Tabelle 2: Schwedischer Antibiotikaverbrauch bezogen auf die Wirksamkeit (biologische Aktivität) der einzelnen Antibiotikagruppen (durch einen Faktor in Relation zur Oxytetracyclindosierung als Standard gesetzt) (1)
Antibiotika – Gruppe | 1986 | 1990 | 1994 | 1995 | 1996 |
Tetracycline | 6585 | 4572 | 7730 | 4968 | 2733 |
Macrolide | 6664 | 8394 | 10206 | 10816 | 8808 |
Fluochinolone | 0 | 2016 | 5904 | 4300 | 4152 |
Pleuromutiline | 0 | 2748 | 5580 | 10668 | 13704 |
Gesamtverbrauch an Antibiotika | 13499 | 17730 | 29420 | 31254 | 29397 |
Per Rezeptblock
Andere Autoren (2) stellen die Frage, ob es tatsächlich ein Fortschritt im Sinne einer Minimierung von der Gefahr der Resistenzentwicklungen ist, wenn die gleichen Substanzen weiterhin gebraucht werden, nur mit dem Unterschied, daß sie heute per Rezept in die Tierbestände kommen oder wenn Olaquindox in Schweden zum Standardtherapeutikum in der Durchfallprophylaxe beim Schwein wurde? Olaquindox wird in Schweden in einer Dosierung 100 – 160 mg / kg Futter anstelle von maximal 50 mg vor 1986 eingesetzt. In diesen hohen Dosierungen sind nachteilige Effekte auf die Tiergesundheit wie die Schädigung der Nebennierenrinde und Verhaltensstörungen (Kannibalismus) zu erwarten (4, 5). Die Gesamtmenge an Olaquindox betrug 1993 immer noch ca. 50 % der Menge die vor 1986 verwendet (3).
Zinkoxid
Oder ist es schließlich ein Fortschritt wenn gerade wegen der Desavouierung der antibiotischen Substanzen der Boom in der Durchfallprophylaxe beim Zinkoxid liegt (2)? Der schwedische Verbrauch von Zinkoxid stieg von wenigen Kilogramm in 1986 auf mehr als 42 Tonnen in 1996. Schwedische Untersuchungen (6) zeigen, daß Zinkoxid oft in seiner antibakteriellen Wirkung dem Olaquindox überlegen ist (7).
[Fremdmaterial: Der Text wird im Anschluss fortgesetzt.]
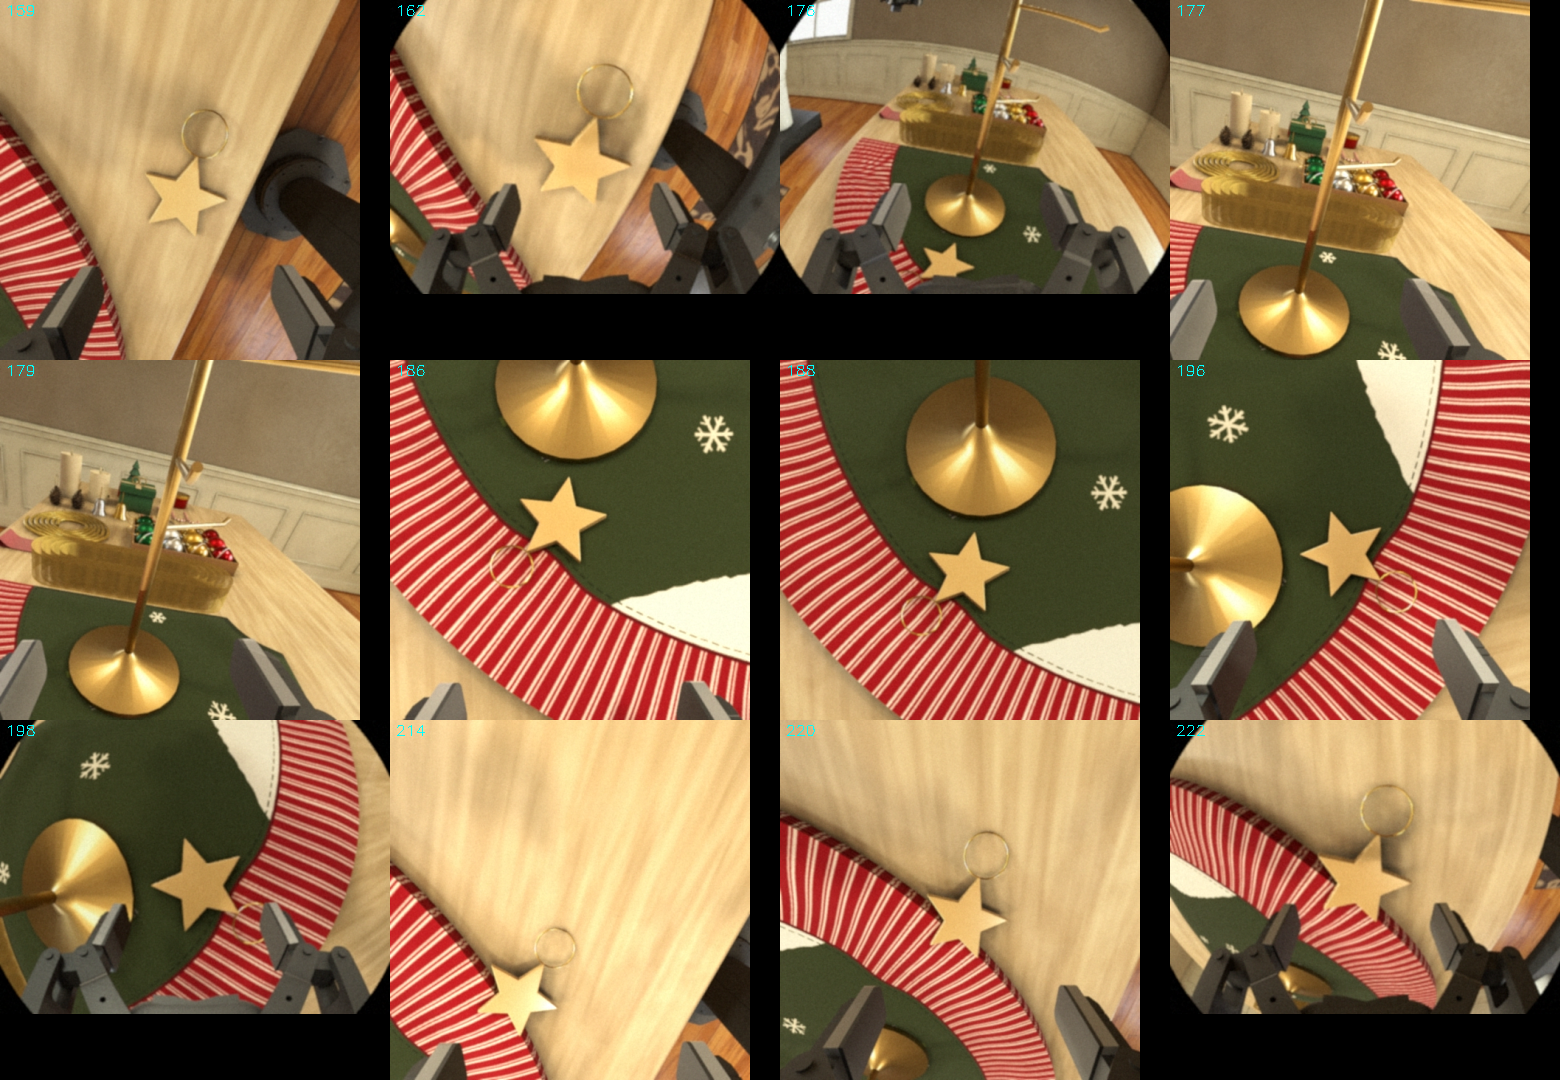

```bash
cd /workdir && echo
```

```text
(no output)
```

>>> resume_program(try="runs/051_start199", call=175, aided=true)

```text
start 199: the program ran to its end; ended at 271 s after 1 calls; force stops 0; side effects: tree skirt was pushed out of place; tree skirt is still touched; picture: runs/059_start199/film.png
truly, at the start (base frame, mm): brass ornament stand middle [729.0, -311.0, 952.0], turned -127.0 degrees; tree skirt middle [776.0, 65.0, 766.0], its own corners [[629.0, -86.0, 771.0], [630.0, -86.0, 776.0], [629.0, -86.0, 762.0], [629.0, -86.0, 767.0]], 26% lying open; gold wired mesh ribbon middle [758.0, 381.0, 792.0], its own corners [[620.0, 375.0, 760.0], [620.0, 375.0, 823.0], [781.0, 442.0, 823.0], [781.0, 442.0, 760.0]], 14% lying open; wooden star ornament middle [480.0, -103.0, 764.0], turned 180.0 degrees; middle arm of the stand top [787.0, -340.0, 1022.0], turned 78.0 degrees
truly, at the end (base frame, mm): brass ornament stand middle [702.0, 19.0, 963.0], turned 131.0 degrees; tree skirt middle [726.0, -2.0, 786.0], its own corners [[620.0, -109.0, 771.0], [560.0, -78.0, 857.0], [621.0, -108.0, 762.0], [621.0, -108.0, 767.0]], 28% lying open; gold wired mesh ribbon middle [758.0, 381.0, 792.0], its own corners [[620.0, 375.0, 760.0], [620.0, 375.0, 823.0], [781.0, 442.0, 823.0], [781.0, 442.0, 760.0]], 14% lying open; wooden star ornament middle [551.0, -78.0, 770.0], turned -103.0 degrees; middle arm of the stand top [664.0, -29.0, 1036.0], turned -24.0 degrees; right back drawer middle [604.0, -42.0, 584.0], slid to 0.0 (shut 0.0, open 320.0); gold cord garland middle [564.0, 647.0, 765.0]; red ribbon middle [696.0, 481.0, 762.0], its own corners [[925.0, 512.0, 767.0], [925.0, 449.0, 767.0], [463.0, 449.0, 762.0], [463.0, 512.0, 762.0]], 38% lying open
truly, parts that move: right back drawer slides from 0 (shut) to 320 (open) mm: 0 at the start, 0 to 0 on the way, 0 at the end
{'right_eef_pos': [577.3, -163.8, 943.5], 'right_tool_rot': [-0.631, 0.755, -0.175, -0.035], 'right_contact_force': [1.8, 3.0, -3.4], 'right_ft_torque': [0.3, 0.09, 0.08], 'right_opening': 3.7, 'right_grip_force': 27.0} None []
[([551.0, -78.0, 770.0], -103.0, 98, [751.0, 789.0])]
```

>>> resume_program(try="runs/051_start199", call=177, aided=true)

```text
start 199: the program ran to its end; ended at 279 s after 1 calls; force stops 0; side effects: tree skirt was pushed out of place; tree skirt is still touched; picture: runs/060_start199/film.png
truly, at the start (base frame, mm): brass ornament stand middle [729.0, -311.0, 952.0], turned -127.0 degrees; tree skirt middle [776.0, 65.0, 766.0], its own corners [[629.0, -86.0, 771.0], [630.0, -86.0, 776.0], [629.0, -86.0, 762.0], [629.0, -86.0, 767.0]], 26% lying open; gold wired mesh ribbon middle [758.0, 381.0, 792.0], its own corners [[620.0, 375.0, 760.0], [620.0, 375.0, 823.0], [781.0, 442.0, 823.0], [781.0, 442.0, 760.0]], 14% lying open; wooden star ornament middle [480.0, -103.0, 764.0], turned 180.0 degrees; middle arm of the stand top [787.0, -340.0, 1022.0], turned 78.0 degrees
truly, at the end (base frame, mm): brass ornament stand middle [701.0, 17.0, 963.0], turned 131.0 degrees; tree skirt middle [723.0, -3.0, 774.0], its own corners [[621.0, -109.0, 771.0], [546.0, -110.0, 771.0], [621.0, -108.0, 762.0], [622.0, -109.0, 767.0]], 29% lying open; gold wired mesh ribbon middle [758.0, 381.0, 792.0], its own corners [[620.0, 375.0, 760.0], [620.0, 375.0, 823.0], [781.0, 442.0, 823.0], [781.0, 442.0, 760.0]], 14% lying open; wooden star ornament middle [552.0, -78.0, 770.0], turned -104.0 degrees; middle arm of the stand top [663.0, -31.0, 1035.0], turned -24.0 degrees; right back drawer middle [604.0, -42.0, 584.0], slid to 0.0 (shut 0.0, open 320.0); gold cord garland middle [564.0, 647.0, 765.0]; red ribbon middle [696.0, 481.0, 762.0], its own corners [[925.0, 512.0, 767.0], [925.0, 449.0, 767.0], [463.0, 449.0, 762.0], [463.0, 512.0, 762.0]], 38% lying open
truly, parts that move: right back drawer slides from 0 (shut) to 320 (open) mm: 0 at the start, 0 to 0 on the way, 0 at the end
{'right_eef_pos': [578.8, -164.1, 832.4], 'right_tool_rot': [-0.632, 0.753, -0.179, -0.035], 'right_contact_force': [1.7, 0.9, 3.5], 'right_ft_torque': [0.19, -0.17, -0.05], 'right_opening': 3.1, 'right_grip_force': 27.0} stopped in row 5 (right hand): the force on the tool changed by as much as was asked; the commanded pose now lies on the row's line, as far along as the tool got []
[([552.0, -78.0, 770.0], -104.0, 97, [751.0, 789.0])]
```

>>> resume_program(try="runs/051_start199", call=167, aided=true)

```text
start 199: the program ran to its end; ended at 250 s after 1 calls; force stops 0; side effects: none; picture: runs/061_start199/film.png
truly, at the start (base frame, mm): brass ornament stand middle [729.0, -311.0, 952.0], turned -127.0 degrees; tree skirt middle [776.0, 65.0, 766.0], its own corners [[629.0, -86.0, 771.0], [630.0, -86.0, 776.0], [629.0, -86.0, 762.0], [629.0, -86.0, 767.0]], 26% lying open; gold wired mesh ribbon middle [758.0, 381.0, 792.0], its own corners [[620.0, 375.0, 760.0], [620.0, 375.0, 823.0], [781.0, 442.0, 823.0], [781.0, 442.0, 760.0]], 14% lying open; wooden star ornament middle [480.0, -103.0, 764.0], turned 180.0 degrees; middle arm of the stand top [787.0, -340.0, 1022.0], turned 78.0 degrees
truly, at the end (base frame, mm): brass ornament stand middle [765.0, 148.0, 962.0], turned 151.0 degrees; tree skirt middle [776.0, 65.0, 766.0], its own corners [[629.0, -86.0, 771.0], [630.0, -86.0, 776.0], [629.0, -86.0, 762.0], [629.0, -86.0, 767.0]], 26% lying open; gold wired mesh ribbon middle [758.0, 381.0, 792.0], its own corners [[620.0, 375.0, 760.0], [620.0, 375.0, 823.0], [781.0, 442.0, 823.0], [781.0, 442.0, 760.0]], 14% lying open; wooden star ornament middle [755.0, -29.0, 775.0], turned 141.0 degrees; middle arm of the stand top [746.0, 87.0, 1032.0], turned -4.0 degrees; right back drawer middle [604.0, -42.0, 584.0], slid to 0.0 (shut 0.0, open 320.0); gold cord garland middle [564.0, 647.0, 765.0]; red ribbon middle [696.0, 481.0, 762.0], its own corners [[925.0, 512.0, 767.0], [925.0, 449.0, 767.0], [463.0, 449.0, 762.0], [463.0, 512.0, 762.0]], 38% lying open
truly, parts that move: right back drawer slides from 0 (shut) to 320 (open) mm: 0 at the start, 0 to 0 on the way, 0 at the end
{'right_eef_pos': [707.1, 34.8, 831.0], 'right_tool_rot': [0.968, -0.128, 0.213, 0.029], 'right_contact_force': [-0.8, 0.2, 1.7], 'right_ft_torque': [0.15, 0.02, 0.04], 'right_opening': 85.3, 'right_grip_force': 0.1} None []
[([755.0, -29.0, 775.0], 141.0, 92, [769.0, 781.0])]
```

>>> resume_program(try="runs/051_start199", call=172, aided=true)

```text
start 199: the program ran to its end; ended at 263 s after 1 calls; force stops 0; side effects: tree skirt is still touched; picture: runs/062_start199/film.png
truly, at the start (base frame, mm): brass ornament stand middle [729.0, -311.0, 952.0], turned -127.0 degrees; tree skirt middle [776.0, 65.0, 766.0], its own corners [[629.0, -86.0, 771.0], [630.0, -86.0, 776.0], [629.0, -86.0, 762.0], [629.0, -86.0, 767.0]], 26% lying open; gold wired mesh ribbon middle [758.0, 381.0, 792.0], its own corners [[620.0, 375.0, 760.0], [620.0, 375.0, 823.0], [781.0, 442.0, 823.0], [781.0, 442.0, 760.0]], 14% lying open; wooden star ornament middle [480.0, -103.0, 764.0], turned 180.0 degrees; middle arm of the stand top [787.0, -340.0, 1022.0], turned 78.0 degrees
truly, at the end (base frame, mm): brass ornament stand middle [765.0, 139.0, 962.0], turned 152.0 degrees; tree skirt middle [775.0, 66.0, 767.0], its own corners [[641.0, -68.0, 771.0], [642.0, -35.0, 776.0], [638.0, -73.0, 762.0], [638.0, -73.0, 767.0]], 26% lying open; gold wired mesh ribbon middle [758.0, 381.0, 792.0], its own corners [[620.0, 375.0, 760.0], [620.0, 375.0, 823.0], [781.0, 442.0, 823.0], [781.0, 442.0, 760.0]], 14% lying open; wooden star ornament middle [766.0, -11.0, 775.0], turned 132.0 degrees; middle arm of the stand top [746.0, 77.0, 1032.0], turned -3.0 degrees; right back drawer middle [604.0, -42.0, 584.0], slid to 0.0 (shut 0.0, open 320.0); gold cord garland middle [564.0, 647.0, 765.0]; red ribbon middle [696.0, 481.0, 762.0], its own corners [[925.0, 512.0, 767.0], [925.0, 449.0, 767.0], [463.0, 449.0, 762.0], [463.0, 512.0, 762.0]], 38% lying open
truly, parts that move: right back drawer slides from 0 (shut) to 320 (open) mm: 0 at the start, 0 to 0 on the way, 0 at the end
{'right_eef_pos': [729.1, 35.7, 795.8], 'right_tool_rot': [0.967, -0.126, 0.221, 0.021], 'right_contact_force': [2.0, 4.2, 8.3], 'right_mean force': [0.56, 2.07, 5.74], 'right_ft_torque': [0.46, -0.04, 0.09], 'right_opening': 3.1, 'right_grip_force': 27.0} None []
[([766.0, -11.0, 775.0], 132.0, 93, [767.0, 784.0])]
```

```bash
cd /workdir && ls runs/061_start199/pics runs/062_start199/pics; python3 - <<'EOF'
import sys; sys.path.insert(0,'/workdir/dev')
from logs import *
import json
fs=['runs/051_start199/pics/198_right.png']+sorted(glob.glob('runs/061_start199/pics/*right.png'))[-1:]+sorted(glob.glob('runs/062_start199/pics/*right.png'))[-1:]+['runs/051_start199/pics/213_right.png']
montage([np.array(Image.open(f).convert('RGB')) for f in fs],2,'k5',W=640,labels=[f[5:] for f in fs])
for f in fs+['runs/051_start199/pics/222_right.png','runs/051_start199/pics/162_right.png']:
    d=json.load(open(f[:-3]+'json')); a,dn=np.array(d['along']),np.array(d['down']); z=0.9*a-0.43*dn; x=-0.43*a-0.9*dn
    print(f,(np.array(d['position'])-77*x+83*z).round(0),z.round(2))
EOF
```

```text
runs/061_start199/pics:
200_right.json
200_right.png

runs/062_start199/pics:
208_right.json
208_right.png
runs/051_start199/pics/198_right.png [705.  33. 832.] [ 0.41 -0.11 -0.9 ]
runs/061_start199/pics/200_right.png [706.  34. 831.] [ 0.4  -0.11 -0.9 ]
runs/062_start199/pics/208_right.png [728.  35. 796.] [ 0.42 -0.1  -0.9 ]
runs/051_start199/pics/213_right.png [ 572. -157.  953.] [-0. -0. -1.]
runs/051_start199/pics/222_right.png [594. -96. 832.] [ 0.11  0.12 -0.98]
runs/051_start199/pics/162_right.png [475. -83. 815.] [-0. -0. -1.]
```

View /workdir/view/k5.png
Es muß in diesem Zusammenhang darauf hingewiesen werden, daß verschiedene Schwermetalle zu einer Resistenzentwicklung bei Bakterien beitragen können und umweltbelastend sind. Schon jetzt sind die Ackerböden an vielen Standorten erheblich mit Zink, Kupfer, Cadmium und Blei belastet (8).
Fazit
Es ist dringend geboten, die Diskussion um Leistungsförderer zu versachlichen. Insbesondere müssen die möglichen Folgen eines pauschalen Verbotes auf den Gesundheitszustand der Bestände und hieraus resultierenden erhöhten Arzneimitteleinsatz bedacht werden.
Literatur: < 1. Animal pharm No. 401 17. Juli 1998, S. 3
2. Kamphues, J. (1998) Erfahrungen in Schweden seit dem Verbot
antimikrobiell wirksamer Leistungsförderer, Der Praktische Tierarzt 79, 2 S:174 – 175
3. Göransson et al. (1995), zit. n. Kamphues 1998
4. Plonait, H. u. K. Bickhardt (1988) Lehrbuch der
Schweinekrankheiten, Verlag Paul Parey Berlin u. Hamburg
5. Frey, H. H. u. W. Löscher (1996) Lehrbuch der
Pharmakologie und Toxikologie für dir Veterinärmedizin, Ferdinand Enke Verlag Stuttgart
6. Holmgren, N. (1994) [ Prophylactic effects of zinc oxide or
olaquindox against weaning diarrhoea in pigs.] Profylaktiska effekter av zinkoxid eller
olaquindox mot avvanjningsdiarre hos svin. Svensk-Veterinartidning. 46 S. 217 – 222.
7. Hunter, J. (1993) Some studies on multi-resistant E. coli and the
use of antibiotics in the treatment of diarrhoea in pigs. Pig-Veterinary-Journal. 31S. 143
151
8. Leinweber, P. (1996) Schwermetallgehalte und
Schwermetallbindungsvermögen der Böden im agrarischen Intensivgebiet Südoldenburg [ISPA ]. Vechta Druckerei. u. Verlag.